And hanging over all military conflicts is the spectre of nuclear weapons,
notation of which is captured by Hillman:
Quite different is the transcendent experience of the nuclear
fireball. The emotion is stupefaction at destruction itself rather than a heightened
regard for the destroyed. Nuclear devastation is not merely a cannonade or
firebombing carried to a further degree. It is different in kind: archetypally
different. It evokes the apocalyptic transformation of the world into fire, earth
ascending in a pillar of cloud, an epiphanic fire revealing the inmost spirit
of all things as in the Buddha’s fire sermon:
All things, O priests, are on fire…the mind is on fire,
ideas are on fire…mind consciousness is no fire….
Or like that passage from the Bhagavad which came to
Oppenheimer when he saw the atomic blast:
If the radiance of a thousand suns
Were burst at once into the sky
That would be like the splendour of the Mighty One.

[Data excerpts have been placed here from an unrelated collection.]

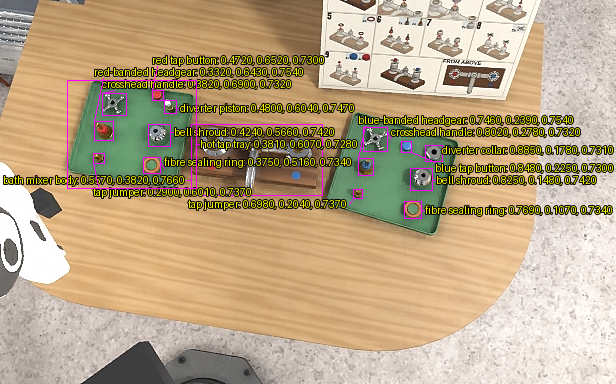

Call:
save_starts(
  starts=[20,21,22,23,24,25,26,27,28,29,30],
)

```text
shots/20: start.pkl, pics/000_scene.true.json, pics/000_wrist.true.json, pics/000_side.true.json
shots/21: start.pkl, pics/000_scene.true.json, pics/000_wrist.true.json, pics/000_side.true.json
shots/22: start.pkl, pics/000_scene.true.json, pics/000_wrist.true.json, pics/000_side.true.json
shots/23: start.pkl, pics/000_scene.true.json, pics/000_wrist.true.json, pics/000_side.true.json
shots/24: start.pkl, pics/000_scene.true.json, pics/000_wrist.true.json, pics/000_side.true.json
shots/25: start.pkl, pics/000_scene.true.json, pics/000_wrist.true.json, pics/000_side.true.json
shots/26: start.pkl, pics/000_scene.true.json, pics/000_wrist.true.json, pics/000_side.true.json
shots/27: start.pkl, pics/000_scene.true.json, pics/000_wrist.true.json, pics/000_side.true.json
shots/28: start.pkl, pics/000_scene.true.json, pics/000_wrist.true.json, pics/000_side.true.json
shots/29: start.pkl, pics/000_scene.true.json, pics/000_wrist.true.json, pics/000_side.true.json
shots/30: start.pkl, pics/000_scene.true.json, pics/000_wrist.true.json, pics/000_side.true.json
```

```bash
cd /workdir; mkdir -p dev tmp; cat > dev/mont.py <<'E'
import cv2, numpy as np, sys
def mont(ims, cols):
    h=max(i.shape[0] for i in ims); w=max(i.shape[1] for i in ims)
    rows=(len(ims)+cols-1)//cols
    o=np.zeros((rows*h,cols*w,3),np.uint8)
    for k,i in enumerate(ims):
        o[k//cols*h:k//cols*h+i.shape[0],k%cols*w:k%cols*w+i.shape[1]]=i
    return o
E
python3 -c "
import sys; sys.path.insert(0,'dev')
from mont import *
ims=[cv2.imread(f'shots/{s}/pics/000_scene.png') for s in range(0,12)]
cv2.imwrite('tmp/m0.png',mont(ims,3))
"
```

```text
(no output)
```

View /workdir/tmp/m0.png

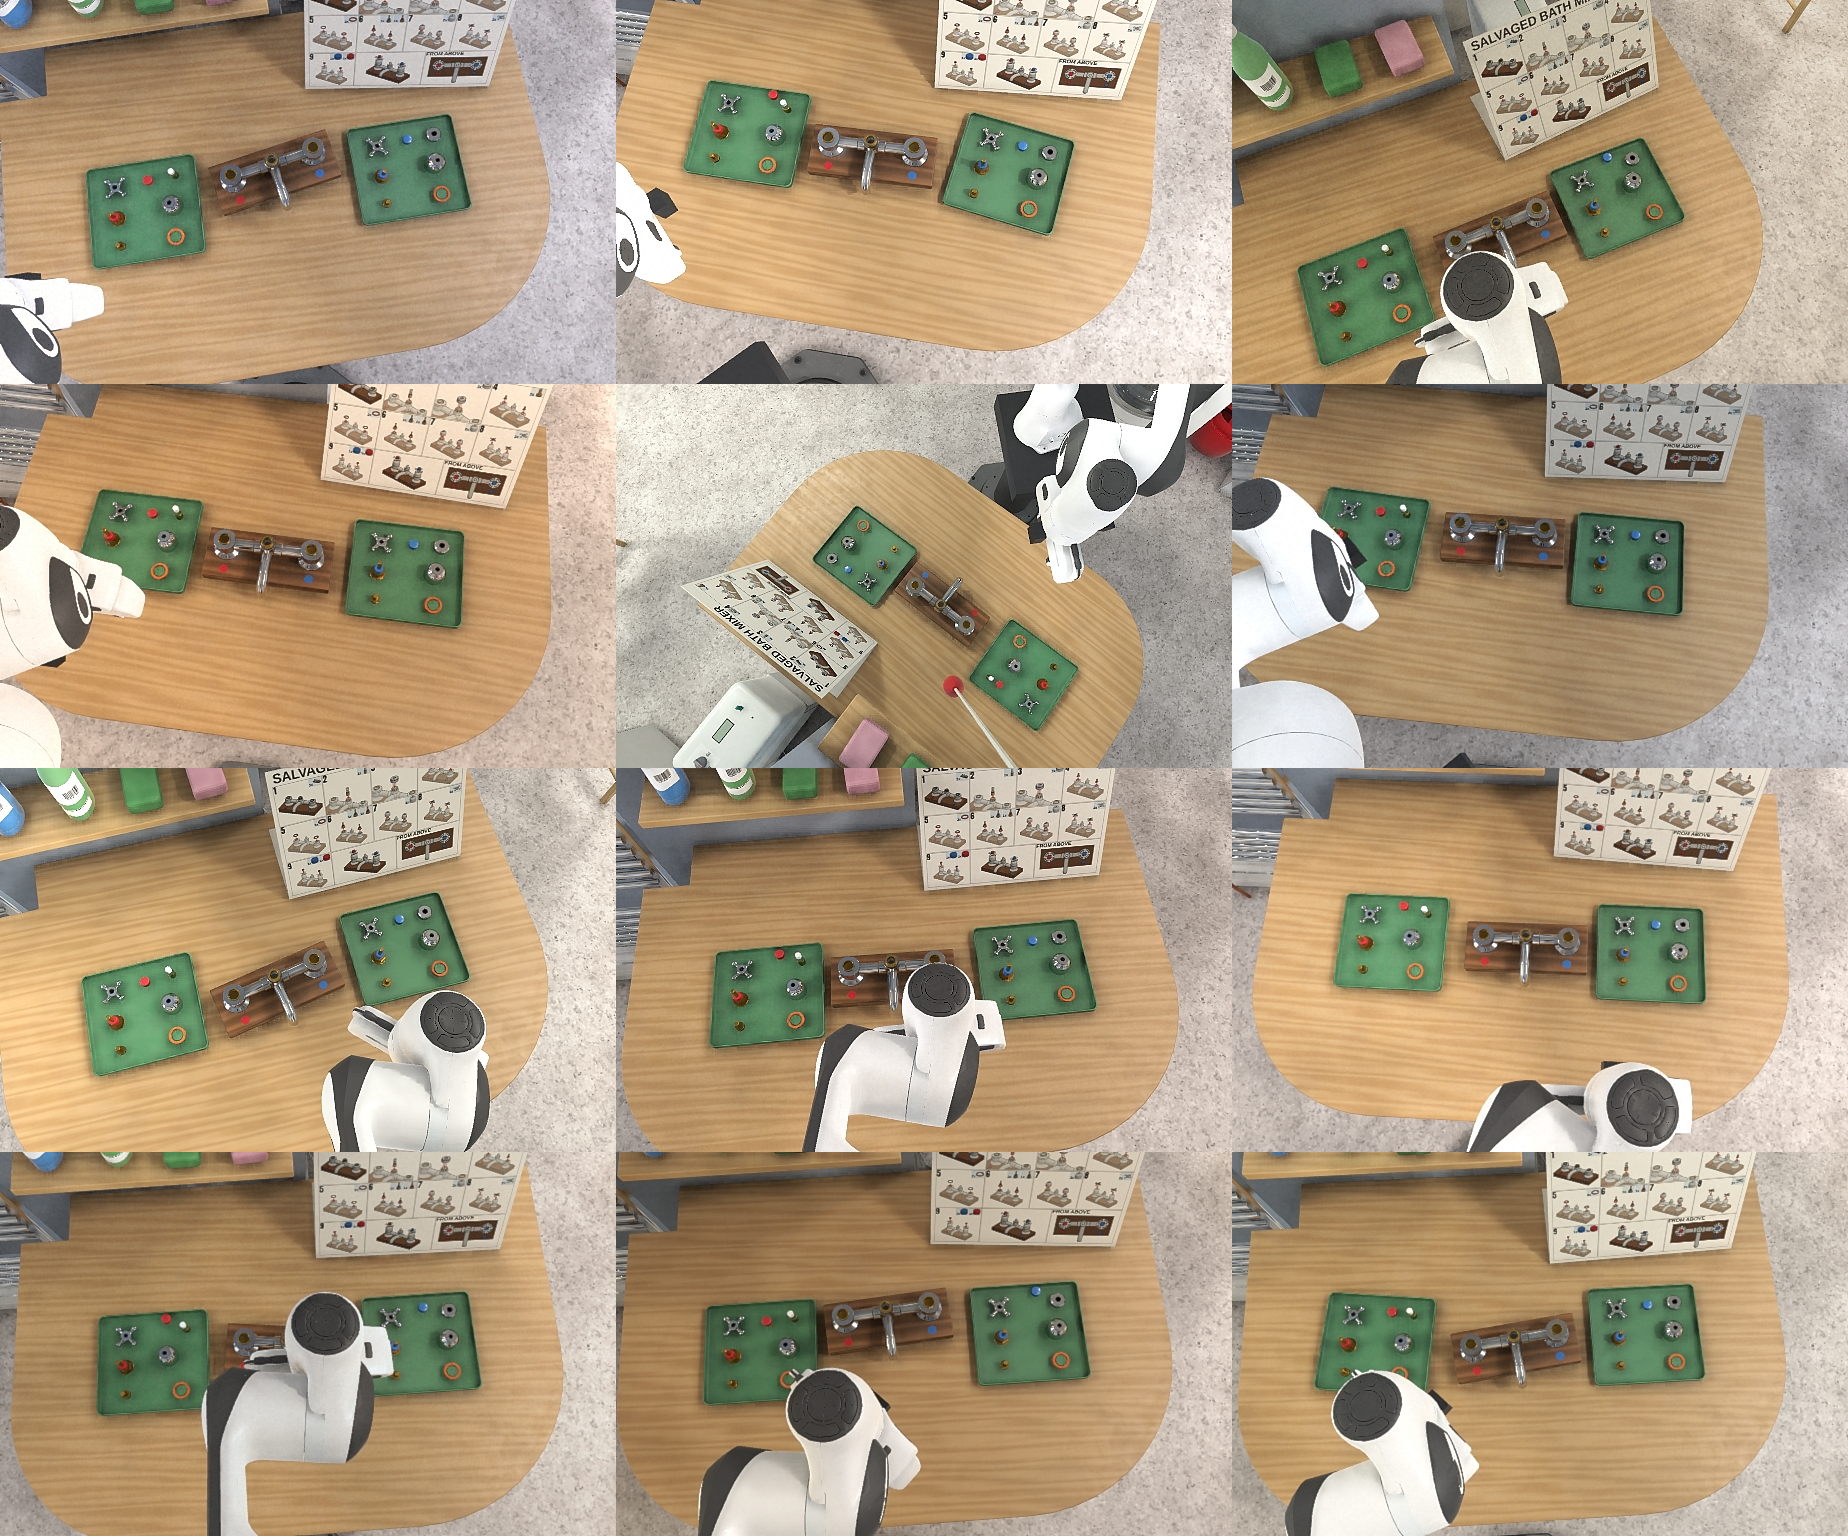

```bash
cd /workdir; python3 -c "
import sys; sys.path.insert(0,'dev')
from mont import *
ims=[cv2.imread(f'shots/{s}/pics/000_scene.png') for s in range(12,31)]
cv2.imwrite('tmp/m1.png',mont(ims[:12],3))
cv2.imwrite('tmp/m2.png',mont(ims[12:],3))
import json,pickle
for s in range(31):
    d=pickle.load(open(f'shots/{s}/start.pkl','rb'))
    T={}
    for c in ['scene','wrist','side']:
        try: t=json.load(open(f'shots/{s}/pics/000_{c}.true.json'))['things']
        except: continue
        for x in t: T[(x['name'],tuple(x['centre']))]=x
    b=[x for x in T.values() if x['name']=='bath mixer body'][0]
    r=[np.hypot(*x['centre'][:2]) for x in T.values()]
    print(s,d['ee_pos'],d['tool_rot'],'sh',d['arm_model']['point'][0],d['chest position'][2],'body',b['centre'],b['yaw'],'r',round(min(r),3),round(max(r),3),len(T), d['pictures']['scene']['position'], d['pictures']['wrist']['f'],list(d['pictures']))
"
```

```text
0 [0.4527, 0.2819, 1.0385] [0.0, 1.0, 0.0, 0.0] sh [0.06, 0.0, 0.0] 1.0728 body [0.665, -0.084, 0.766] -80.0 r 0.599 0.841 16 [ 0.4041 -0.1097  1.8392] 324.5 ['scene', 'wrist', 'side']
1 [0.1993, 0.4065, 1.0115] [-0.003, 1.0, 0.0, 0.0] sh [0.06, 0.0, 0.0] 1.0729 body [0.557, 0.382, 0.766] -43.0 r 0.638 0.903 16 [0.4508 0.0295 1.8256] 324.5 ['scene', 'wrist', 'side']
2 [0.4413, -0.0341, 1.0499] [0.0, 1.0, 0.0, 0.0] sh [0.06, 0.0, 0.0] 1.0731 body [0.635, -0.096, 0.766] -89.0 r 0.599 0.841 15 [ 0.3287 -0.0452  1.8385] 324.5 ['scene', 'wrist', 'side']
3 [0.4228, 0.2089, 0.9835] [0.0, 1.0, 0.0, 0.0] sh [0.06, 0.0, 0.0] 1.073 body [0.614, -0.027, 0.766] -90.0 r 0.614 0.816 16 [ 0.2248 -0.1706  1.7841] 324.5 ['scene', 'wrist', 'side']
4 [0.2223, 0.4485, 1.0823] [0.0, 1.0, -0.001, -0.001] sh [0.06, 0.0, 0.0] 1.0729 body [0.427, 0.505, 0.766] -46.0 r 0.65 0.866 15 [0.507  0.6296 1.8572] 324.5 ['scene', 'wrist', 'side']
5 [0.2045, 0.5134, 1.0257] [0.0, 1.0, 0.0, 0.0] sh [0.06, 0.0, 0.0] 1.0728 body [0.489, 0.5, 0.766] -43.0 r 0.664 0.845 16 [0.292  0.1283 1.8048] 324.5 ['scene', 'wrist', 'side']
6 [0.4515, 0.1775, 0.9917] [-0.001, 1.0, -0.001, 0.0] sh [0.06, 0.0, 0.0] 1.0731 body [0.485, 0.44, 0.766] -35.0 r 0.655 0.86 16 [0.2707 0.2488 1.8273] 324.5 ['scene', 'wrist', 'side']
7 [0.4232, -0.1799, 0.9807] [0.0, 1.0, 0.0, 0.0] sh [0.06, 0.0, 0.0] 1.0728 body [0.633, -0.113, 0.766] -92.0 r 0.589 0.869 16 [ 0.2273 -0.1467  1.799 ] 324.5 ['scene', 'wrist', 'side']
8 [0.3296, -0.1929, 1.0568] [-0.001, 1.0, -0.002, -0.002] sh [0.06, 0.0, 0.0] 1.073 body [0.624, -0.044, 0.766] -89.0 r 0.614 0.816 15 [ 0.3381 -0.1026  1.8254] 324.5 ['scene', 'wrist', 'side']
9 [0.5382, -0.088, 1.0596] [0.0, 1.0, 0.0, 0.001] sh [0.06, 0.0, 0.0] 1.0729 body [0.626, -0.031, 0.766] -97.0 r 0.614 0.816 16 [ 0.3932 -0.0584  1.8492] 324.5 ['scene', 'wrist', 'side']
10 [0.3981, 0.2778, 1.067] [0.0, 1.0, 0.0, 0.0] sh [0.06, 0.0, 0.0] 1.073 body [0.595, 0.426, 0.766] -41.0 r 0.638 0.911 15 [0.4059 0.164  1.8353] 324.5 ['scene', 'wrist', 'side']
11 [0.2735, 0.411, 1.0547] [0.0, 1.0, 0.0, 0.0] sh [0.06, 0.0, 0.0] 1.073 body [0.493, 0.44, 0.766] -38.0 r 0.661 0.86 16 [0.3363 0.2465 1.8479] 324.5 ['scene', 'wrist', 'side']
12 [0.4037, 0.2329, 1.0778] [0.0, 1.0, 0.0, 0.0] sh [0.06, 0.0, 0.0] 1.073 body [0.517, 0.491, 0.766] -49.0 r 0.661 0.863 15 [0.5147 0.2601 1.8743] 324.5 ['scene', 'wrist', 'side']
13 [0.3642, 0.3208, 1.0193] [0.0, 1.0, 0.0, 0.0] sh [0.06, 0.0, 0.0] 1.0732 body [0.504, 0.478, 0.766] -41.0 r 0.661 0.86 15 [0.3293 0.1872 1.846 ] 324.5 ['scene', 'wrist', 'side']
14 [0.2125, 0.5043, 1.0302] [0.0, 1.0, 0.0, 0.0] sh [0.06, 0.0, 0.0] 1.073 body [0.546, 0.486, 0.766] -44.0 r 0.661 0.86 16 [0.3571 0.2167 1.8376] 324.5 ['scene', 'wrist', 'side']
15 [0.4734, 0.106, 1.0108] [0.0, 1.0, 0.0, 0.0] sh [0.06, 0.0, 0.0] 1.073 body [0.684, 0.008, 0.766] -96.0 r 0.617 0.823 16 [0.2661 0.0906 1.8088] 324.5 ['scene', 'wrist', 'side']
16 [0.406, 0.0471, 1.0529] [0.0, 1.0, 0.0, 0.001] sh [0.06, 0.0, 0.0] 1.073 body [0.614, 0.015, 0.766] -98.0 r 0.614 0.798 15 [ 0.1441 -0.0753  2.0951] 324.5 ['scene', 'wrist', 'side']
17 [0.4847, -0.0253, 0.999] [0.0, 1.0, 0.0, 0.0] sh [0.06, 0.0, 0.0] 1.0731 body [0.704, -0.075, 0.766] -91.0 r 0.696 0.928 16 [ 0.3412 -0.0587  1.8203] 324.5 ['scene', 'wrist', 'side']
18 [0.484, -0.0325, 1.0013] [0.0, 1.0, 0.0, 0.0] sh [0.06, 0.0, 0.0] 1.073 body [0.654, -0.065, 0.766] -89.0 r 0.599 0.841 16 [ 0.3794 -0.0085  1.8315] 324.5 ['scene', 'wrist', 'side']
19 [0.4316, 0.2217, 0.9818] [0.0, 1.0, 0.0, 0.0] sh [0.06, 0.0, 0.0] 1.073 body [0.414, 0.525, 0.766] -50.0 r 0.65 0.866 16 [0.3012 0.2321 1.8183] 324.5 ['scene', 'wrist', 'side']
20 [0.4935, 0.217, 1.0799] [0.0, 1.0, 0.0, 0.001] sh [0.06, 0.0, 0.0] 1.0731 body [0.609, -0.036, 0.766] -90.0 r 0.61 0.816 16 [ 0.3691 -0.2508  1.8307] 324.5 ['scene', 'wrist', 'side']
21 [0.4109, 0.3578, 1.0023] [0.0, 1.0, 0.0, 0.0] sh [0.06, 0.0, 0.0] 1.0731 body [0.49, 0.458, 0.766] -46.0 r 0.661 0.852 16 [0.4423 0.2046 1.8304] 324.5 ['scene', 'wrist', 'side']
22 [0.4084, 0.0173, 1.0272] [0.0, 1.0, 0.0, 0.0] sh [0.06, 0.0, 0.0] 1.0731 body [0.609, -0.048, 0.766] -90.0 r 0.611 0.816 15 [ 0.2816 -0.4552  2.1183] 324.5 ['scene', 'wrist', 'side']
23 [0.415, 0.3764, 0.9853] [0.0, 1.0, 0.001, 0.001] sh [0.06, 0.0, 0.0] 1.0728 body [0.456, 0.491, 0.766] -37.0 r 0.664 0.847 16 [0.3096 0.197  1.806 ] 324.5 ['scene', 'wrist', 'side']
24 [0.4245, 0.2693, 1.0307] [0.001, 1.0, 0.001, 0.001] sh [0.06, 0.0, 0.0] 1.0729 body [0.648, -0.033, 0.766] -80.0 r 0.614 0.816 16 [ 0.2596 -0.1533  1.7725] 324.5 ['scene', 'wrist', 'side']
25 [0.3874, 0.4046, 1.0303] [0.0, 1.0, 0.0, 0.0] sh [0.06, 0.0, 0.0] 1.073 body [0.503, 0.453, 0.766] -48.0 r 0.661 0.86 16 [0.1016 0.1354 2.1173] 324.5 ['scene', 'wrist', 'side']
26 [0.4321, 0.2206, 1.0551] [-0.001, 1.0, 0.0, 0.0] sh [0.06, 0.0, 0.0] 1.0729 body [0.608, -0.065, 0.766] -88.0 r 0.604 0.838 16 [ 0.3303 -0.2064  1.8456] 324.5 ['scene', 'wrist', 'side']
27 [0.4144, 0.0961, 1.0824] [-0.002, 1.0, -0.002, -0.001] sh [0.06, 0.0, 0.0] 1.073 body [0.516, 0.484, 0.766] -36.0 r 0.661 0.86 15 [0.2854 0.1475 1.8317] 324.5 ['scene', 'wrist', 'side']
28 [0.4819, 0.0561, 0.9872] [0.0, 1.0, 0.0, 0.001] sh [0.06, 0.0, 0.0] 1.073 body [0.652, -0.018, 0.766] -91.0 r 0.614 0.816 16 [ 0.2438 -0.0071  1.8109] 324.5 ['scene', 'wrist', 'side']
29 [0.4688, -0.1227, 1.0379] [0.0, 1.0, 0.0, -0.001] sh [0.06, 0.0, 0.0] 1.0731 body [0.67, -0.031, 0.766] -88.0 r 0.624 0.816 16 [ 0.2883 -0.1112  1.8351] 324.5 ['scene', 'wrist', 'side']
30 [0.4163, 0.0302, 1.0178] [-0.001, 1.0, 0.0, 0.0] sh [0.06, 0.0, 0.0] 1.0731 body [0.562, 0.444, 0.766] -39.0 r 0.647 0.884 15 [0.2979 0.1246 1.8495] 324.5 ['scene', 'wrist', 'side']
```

The nuclear imagination leaves the human behind for the worst sin of all: fascination by the Spirit. Superbia. The soul goes up in fire. If the epiphany in battle unveils love of this place and that man and values more than mh life yet bound with this world and its life, the nuclear epiphany unveils the apocalyptic god, a god of extinction, the dog-is-dead god, an epiphany of nihilism. (A Blue Fire, pps. 183-4)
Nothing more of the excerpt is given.